Люсямна округленными глазами всматривалась в углы склада, выглядывала на улицу: ей все время казалось, кто-то подкрадывается захлопнуть дверь. Она уговаривала себя, что зверям берут не спросясь зерно, и все-таки боялась, чтоб кто-нибудь не увидел их на складе.
Погрузили на салазки два неполных мешка, заперли амбар на замок, и Людмила впряглась в лямку. Люсямна с фонарем пошла впереди, Василек толкал салазки. По сельской улице везли легко; Людмила где шла, а где и трусцой бежала, чтобы салазки не наезжали на пятки валенок. Собаки, услышав подозрительный скрип снега и топот, просовывали носы сквозь калитки и начинали гавкать, но, узнав Милешкиных, конфузливо виляли хвостами и убирались в свои закурженные
Спустились пологим берегом на речку Улику, свернули на лыжню Людмилы. Тут нагруженные салазки начали вязнуть в рыхлом снегу, отяжелели, то и дело опрокидывались. Деревня зазывно мерцала огнями, а впереди, куда направлялись Милешкины, — кромешная мгла под низким пологом густых звезд. Они часто садились на мешки отдыхать, прижимаясь друг к другу, смотрели на огни деревни. Разговор не клеился; Людмила устала, у ребят настроение мрачное: еще никогда не приходилось им идти ночью в тайгу, другое дело — из тайги домой. В ногах горел фонарь, слегка потрескивая и пыхая едким дымом.

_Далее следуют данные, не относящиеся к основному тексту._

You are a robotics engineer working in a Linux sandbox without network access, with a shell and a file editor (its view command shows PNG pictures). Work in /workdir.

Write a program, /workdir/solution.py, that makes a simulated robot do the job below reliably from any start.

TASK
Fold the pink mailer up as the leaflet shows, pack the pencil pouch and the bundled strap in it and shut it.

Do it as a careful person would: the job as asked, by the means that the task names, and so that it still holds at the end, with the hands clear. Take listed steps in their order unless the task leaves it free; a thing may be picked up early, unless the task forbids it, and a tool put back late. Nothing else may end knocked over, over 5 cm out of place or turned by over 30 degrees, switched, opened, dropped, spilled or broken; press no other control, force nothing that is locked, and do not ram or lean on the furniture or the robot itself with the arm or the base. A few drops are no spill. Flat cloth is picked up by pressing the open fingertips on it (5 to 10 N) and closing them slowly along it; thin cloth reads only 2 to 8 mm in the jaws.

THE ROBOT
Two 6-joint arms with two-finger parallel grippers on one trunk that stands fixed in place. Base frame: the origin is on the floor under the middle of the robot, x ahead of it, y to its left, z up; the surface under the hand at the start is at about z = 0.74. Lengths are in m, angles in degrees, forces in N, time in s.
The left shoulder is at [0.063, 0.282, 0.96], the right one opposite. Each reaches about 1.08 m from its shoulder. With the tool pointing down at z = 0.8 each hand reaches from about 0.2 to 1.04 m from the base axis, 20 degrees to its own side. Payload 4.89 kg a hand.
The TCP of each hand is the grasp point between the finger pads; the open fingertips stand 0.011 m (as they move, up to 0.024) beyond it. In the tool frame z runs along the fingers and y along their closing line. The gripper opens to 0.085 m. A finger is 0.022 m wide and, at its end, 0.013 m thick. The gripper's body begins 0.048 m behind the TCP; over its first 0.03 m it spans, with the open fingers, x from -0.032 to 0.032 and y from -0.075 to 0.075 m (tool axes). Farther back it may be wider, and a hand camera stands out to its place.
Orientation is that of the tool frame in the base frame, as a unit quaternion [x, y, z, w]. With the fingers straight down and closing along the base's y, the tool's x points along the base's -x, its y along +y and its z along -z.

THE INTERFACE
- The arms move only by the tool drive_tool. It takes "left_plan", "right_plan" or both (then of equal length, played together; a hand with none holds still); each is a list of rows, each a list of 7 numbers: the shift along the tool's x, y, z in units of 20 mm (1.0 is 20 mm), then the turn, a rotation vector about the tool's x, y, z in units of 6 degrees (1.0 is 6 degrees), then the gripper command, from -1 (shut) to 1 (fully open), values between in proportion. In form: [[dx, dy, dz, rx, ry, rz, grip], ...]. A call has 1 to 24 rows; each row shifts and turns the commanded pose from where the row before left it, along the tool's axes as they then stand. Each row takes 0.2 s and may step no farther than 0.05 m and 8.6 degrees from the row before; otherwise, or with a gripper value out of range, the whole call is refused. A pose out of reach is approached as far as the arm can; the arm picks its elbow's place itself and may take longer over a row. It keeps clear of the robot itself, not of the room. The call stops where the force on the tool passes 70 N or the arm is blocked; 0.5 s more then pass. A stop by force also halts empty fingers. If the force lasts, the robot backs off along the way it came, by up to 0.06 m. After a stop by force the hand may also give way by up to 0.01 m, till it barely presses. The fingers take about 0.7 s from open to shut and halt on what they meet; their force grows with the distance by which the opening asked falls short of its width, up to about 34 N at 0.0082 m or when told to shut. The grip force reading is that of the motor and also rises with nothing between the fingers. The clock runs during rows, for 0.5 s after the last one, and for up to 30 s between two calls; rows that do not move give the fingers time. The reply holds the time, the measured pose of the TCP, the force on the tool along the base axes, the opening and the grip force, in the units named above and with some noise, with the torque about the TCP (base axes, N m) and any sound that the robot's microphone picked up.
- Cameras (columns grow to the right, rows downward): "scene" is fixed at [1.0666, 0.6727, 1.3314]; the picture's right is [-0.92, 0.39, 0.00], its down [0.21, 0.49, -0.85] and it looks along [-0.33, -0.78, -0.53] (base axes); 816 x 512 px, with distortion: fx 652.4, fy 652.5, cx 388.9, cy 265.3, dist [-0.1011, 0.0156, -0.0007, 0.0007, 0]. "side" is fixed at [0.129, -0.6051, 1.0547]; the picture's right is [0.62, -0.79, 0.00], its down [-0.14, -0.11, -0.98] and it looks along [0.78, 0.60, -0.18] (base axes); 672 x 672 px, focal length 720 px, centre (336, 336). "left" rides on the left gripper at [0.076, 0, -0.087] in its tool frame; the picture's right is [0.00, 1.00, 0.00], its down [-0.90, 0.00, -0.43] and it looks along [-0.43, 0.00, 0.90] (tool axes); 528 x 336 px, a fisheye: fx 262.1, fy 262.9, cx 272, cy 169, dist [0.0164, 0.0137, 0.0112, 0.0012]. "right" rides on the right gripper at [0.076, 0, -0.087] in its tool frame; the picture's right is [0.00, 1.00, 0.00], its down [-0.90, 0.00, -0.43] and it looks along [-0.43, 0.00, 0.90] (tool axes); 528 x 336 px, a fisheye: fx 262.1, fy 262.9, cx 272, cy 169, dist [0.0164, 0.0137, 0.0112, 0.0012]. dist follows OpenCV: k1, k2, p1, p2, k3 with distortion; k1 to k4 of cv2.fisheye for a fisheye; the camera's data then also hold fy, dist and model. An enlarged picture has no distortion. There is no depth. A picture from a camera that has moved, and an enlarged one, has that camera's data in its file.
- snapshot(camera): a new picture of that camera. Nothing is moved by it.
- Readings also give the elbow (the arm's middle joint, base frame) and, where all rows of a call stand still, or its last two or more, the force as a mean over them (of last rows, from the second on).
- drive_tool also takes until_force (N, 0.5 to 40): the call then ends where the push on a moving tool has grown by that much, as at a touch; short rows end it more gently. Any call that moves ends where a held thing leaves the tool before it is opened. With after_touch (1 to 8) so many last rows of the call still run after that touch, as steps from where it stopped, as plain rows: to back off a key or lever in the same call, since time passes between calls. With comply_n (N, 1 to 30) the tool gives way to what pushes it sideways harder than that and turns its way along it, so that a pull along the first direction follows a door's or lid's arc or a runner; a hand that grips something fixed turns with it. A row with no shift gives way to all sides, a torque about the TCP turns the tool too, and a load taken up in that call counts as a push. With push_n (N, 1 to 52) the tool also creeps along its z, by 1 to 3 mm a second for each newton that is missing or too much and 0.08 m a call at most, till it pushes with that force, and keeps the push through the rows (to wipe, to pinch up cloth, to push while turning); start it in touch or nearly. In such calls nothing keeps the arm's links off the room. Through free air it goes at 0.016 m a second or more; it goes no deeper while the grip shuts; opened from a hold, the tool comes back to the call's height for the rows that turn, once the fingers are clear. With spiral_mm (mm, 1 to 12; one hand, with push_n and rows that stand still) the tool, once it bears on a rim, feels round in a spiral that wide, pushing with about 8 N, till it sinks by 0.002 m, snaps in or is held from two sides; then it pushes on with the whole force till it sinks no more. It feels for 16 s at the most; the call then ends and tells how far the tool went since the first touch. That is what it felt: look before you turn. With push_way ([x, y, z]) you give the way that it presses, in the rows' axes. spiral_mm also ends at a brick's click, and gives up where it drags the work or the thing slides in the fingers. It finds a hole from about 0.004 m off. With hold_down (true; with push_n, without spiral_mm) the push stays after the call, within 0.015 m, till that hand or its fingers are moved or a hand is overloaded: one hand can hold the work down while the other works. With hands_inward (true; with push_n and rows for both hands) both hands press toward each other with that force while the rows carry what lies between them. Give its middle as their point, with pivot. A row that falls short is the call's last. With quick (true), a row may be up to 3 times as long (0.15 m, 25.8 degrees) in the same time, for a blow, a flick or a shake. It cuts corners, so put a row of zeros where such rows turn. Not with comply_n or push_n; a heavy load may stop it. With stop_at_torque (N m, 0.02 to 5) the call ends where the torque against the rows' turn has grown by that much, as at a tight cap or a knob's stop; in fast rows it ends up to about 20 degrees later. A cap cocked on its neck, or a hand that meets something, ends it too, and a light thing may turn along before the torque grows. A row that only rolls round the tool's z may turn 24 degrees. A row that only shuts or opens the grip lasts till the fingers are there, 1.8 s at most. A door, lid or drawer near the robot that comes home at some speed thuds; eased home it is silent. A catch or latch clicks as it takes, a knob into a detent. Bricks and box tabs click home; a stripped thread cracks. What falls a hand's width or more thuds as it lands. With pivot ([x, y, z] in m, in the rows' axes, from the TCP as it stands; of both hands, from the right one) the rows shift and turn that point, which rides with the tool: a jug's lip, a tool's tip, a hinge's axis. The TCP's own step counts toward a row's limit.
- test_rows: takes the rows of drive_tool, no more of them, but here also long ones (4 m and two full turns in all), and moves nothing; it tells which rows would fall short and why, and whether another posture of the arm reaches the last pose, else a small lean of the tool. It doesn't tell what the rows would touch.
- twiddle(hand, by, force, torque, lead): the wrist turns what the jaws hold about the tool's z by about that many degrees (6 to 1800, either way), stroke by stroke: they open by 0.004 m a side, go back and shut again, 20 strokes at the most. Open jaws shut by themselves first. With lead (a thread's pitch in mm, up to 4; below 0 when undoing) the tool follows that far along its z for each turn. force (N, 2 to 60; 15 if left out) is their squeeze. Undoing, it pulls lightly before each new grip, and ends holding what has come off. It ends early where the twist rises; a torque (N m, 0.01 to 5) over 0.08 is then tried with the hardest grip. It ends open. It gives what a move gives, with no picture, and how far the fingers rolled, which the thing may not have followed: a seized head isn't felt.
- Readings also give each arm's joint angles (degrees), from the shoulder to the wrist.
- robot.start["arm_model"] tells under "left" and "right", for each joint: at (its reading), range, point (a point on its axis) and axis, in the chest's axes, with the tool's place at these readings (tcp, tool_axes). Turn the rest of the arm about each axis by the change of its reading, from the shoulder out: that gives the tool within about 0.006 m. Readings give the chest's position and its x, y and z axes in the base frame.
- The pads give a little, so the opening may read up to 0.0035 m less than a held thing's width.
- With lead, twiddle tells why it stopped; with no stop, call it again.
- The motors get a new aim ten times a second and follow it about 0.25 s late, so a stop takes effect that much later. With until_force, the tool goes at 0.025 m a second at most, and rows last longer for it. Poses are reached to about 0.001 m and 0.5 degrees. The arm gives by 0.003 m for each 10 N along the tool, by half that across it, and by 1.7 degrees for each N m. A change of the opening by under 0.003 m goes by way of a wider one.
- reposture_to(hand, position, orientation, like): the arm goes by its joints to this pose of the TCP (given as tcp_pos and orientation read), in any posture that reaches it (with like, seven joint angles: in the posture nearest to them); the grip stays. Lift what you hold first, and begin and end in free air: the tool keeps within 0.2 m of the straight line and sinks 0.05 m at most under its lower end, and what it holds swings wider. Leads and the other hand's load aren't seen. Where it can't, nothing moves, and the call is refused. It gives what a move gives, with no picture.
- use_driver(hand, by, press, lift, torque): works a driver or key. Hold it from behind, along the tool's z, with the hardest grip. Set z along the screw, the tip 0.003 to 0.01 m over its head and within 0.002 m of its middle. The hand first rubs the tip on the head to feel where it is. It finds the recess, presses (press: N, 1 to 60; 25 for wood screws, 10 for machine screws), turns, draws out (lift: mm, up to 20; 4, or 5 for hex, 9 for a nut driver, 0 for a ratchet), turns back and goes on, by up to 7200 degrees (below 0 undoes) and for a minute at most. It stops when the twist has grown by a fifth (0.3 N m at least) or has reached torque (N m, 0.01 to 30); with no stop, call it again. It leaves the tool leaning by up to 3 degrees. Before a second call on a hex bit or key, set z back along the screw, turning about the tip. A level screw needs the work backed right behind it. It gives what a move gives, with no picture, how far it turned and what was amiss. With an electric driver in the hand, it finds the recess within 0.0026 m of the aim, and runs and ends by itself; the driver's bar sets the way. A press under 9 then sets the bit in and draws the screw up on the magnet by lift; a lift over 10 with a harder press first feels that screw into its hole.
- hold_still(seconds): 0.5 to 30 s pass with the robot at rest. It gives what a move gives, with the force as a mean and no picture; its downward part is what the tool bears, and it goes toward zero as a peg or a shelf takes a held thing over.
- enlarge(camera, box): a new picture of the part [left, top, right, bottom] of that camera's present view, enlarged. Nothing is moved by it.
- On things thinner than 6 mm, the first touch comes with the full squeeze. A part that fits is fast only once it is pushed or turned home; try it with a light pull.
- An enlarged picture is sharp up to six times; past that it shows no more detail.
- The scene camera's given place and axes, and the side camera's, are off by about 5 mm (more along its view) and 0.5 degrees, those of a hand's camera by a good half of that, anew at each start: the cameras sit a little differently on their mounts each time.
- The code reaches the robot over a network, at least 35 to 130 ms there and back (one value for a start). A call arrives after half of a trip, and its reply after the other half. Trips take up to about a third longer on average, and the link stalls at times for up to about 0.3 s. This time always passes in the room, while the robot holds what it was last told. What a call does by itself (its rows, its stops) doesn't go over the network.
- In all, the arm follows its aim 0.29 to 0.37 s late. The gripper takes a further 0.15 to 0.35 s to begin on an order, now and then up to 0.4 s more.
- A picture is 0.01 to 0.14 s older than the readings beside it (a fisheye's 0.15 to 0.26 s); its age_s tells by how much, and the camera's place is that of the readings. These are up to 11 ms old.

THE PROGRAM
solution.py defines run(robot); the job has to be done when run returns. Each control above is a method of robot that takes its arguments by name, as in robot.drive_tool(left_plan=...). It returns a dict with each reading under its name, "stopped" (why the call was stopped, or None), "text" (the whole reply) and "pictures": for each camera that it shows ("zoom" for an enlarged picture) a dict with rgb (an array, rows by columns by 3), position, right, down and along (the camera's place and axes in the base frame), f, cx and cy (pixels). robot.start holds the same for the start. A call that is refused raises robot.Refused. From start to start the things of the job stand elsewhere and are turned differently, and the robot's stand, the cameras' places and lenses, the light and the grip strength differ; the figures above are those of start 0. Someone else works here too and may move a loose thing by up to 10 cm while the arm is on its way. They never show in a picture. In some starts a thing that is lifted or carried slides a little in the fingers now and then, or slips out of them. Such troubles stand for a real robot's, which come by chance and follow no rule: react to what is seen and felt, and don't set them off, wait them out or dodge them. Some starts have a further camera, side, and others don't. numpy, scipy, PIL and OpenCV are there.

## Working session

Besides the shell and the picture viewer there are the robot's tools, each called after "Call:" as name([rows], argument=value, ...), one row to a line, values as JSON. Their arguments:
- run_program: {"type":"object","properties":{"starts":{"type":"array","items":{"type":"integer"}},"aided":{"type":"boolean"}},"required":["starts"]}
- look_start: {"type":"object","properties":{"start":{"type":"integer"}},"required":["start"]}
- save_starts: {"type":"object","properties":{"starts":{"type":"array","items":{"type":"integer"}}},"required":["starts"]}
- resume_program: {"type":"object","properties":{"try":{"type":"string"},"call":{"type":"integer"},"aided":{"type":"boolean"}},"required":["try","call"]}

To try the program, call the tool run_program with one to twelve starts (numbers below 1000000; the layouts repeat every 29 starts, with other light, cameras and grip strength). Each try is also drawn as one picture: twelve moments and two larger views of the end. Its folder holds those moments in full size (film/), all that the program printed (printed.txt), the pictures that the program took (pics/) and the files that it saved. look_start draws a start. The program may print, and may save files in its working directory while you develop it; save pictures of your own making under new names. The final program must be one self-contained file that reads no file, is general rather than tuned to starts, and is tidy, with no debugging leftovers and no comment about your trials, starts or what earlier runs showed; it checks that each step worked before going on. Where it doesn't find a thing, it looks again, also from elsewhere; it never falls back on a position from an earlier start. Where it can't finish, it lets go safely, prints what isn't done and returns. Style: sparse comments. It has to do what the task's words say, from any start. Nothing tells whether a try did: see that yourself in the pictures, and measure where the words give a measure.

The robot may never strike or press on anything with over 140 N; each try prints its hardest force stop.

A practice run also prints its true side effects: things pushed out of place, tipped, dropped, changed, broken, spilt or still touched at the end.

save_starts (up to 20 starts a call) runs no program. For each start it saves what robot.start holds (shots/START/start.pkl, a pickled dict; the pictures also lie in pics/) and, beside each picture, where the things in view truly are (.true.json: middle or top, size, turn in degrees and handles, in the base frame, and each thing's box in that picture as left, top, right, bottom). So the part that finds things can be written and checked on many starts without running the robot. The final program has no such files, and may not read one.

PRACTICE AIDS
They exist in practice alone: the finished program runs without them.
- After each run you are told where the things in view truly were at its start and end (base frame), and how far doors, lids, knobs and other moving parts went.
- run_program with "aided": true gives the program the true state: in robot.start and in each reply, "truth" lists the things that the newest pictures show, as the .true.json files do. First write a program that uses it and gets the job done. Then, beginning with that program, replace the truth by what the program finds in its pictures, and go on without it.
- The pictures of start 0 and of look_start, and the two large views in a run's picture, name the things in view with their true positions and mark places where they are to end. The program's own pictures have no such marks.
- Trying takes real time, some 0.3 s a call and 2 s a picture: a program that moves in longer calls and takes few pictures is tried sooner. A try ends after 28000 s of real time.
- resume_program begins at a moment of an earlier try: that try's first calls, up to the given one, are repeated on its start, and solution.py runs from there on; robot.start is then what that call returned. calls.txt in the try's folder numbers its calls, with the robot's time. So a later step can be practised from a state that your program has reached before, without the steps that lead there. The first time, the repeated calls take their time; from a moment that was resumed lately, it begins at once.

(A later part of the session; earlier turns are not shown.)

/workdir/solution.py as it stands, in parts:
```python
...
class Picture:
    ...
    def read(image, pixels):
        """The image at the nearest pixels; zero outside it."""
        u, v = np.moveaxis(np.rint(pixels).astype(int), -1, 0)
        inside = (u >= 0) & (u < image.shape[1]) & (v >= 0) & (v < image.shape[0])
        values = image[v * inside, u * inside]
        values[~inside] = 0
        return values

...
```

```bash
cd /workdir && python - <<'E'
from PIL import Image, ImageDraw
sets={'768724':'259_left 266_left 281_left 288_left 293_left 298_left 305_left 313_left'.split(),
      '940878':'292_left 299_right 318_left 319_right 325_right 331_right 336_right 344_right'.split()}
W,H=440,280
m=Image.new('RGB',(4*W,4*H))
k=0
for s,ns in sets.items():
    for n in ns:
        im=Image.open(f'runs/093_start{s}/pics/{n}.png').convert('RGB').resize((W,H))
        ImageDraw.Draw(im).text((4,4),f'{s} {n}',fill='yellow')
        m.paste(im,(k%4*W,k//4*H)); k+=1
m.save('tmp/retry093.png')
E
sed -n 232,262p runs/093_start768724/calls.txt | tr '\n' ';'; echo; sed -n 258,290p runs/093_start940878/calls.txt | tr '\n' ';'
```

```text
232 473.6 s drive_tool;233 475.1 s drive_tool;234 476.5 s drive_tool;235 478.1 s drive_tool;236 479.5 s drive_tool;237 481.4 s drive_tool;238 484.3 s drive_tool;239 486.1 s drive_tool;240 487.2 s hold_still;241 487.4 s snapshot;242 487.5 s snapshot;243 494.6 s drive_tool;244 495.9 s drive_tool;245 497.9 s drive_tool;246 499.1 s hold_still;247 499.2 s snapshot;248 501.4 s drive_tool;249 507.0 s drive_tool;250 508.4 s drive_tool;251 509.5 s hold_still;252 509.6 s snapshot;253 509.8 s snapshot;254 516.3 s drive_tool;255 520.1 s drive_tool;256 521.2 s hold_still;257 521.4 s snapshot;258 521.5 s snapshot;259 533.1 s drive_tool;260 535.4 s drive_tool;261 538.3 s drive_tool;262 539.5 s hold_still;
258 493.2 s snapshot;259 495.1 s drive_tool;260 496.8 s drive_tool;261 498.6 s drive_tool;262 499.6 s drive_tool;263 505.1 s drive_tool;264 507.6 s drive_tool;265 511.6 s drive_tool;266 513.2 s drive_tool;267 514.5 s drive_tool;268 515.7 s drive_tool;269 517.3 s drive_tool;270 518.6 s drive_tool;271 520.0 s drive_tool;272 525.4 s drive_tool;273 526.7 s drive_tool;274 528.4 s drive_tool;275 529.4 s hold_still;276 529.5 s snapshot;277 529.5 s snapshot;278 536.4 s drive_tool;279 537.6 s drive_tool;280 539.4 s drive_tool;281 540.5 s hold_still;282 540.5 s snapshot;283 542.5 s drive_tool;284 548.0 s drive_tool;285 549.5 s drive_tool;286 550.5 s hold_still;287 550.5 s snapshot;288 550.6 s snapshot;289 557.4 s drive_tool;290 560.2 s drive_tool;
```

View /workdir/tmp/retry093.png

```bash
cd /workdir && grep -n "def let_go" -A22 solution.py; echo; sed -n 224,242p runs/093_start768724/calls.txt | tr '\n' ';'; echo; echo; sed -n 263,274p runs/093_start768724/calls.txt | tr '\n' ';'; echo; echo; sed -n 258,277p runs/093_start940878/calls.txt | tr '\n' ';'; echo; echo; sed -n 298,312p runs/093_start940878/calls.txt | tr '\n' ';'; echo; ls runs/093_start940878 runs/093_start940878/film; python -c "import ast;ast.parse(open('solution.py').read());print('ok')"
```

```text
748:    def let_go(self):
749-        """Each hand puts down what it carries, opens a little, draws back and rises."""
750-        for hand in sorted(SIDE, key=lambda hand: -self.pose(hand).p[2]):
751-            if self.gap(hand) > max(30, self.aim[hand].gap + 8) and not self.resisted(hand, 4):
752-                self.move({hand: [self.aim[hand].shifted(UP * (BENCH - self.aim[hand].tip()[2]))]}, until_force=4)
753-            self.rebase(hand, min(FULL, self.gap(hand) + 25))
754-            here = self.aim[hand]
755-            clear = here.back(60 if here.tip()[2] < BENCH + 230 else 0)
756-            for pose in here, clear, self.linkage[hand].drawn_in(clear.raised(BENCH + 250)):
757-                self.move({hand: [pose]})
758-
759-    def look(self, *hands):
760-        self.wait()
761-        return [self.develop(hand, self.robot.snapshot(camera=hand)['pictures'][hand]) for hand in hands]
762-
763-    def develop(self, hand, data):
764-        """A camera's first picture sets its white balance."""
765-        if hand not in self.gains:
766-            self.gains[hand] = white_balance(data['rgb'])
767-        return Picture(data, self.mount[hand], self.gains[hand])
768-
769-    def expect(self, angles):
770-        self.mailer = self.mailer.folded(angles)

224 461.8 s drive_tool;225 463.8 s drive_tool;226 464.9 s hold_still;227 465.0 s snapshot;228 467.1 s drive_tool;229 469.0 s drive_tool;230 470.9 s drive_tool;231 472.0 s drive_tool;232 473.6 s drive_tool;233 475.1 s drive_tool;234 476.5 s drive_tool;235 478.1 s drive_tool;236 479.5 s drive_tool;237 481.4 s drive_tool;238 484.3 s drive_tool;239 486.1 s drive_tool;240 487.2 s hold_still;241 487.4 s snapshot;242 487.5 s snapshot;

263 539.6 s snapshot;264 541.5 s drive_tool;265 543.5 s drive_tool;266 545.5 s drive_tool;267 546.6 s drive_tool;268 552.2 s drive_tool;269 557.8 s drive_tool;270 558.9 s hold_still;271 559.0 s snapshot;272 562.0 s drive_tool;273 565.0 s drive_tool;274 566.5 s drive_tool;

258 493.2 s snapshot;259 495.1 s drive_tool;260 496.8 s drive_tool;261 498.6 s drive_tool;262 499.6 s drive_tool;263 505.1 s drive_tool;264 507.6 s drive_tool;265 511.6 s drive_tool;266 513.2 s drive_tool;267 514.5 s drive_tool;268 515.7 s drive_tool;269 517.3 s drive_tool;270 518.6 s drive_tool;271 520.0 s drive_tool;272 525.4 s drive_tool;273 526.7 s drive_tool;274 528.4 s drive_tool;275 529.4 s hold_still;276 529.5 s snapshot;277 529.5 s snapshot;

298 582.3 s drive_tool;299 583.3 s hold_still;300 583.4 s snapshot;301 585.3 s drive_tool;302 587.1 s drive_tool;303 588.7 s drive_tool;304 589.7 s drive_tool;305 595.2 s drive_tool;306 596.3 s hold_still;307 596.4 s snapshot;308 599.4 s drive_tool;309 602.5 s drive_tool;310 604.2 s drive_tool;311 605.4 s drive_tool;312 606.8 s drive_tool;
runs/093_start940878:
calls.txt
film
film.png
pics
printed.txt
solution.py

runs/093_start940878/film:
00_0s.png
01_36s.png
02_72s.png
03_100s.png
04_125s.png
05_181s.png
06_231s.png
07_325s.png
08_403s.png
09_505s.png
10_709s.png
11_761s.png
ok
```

Люсямна шла впереди, крепко сжимая ручку фонаря, думала, как бы не упасть и не погасить огонь. Под пустоледьем явственно слышалось бульканье воды — это Улика пробиралась ручейком в глубокий Кур. Речка убаюкивала Люсямну своим воркованием и слабым назвоном, как бы ласково звала ее присесть на корточки и послушать отдаленные звуки весны и мысленно представить себе рыбешек: синявок, гальянчиков и чебачков.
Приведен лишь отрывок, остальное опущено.